Here is how listening helps you create better content:
Listening is a key way to crowdsource topics and ideas from your target audience
Listening is how you discover what content is resonating with your community
Listening is how you find out what your competition is doing to engage their audience
Marketing: Discover Sites Where Your Target Audience Spends Time
Aside from listening to keywords that you think matter, you need to talk with your marketing team to discover keywords you’re not thinking about. Find out from them what keywords matter for branding and conversions. These keywords can help you detect online communities and sites where your target audience is spending time.
Spend time doing competitive keyword research, too. You can use tools like iSpionage or KeywordSpy to discover keywords your competition targets for SEO and search marketing. You can get a good idea on budgets, keyword seasonality, and other competitive data to help you listen better.
Pay close attention to keywords your competition has been targeting for a long time. Those are often keywords that are important for brand awareness and/or conversions. These conversion-driven keywords are how you can begin listening smarter.

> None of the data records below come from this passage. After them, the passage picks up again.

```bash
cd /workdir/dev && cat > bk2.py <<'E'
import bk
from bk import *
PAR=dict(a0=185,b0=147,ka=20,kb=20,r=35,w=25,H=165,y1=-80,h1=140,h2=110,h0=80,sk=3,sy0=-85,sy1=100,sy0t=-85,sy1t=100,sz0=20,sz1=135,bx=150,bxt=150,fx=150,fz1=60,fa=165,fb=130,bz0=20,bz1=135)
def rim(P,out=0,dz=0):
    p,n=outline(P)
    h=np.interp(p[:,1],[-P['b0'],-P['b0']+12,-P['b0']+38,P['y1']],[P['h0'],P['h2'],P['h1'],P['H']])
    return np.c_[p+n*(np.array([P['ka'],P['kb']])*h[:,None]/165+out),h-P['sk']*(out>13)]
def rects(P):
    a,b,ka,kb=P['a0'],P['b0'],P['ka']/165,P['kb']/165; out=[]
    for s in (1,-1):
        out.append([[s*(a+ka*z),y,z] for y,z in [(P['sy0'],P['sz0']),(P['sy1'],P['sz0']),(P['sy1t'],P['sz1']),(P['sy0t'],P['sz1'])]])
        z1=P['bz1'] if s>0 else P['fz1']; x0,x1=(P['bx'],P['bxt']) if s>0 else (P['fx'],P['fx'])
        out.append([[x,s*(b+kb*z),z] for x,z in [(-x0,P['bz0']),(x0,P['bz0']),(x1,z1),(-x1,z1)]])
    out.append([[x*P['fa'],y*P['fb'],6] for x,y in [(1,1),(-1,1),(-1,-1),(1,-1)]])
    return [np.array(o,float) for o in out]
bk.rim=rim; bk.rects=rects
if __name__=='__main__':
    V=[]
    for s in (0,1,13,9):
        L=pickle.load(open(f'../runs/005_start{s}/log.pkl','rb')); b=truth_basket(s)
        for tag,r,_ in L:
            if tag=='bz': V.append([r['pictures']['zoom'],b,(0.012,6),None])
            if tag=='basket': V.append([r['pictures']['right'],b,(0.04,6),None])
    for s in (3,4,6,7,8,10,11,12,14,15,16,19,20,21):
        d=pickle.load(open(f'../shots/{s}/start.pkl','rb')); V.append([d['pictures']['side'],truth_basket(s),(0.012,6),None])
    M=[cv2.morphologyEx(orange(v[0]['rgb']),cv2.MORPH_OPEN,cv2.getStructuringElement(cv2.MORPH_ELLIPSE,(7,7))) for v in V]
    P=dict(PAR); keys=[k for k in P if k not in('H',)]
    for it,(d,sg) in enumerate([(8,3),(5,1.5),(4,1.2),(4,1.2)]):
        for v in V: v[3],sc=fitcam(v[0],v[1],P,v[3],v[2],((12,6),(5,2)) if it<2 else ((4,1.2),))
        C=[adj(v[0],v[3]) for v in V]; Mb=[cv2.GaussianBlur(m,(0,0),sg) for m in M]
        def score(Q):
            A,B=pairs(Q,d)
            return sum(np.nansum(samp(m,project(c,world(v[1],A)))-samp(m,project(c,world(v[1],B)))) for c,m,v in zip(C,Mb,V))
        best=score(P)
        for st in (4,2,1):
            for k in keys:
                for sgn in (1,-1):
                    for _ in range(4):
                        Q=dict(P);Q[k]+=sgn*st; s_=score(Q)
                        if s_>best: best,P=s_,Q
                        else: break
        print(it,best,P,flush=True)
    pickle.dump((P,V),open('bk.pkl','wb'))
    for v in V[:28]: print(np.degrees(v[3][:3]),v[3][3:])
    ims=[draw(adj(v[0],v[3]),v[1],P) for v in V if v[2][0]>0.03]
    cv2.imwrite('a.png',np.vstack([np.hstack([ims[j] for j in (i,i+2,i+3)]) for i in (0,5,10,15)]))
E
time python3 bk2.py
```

These tools often let you sort and export these keywords by search volume – and last seen date. These are important keyword metrics because it will help you focus your attention on the keyword phrases that are discussed and searched for the most. Your search marketing team should have a list of top keywords delivering lead and/or sales for the business. You should track keywords volume, seasonality, and where those conversations are taking place to help you with you social listening.
As you discover communities and websites where these key conversations are happening, share the list with your search marketing team. Those communities can be valuable places for advertising.
There are many other ways on how social listening can help with recruiting, sales, and employee advocacy. However, aside from helping your business lines, listening will help your brand engage, relate, and build community faster. We just need to be intentional about listening more.
What are ways you have found social listening has helped you?